Capital dividend account- The capital dividend account (CDA) is available only to certain private corporations resident in Canada. CDA is not an actual bank account or financial institution. It is a special, national, tax account of an corporation that fulfills the conditions. Certain receipts are credited to the capital dividend account, and when the corporation declares a dividend, or there is a deemed dividend on the redemption of shares, to the extent of the amount recorded in the capital dividend account, the corporation may elect that the dividend be a capital dividend.

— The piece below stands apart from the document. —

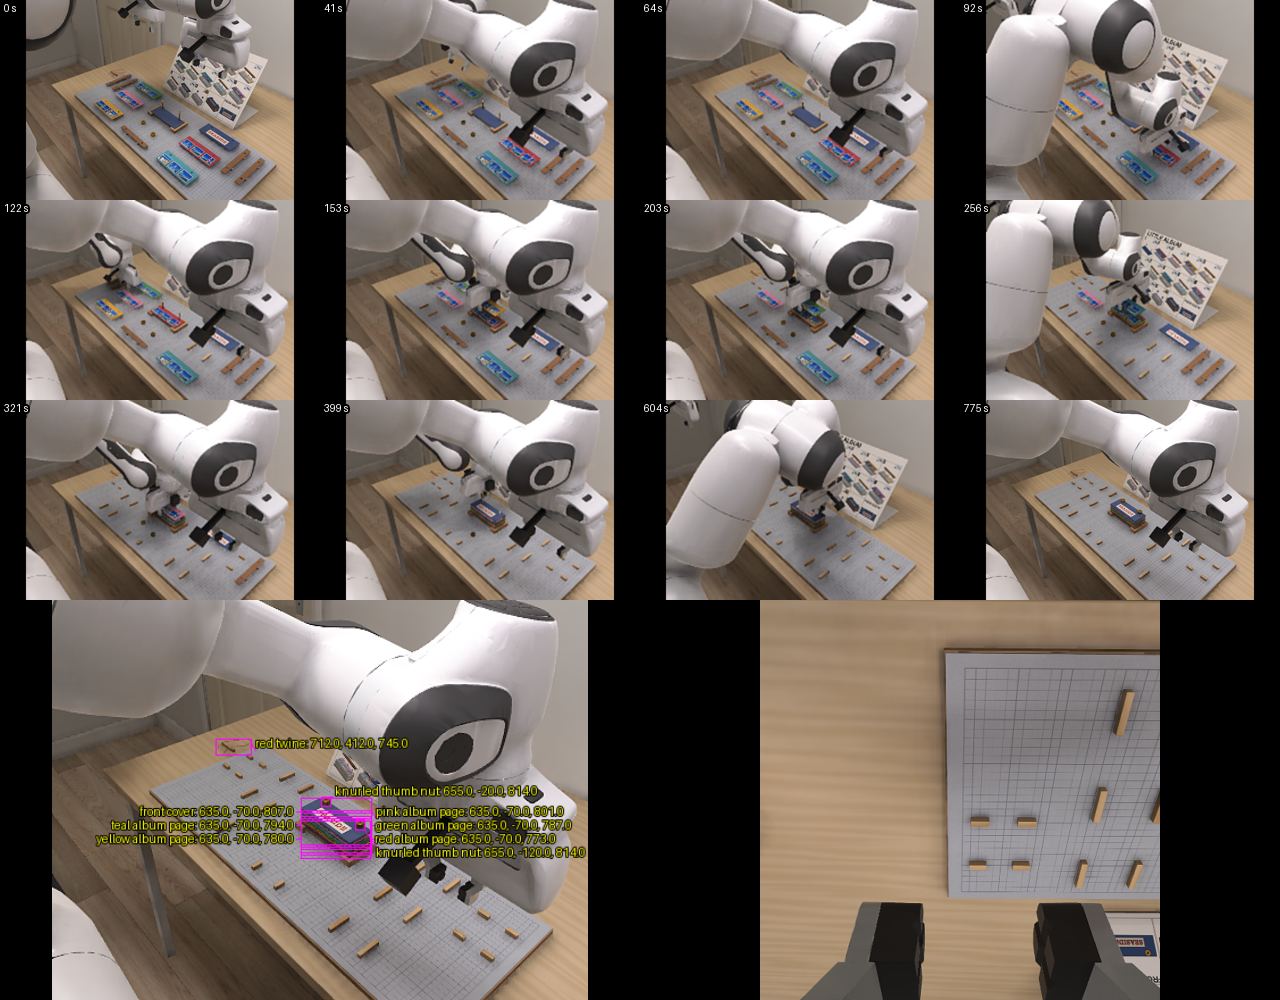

Capital dividend will be received tax- free by the recipient shareholder [1].


The terms determining whether a corporation qualifies for a CDA[2]:

  • the corporation must be a Canadian, and private corporation throughout at least one taxation year;
  • the corporation must obtain certain tax-free income, such as the non-taxable portion of capital gains accured while the corporation was a CCPC (Canadian Controlled Private Corporation), and realized by the corporation (net of the non-allowable portion of any capital losses), capital dividends received by the corporation, tax free amounts received by the corporation on the sale of “eligible capital property”. The mortality gain on life insurance proceeds received by the corporation as a beneficiary.


As Guglielmo Maisto writes: "The most relevant components of Capital Dividend Account are[3]:

  • the tax free portion (currently 50%) of any capital gains net of capital losses earned by the corporation;
  • net life insurance proceeds recieved by the corporation
  • capital dividends are recieved by the corporation from other private corporations.

While capital dividends are a useful tax advantage, they cannot be paid by public corporations, and the classification is of little import to foreign shareholders given that Canadian withholding tax applies to both, taxable dividends, and capital dividends."

Account credit

The CDA credit is the aggregated of every certain receipts, minus capital dividends paid by the corporation[4].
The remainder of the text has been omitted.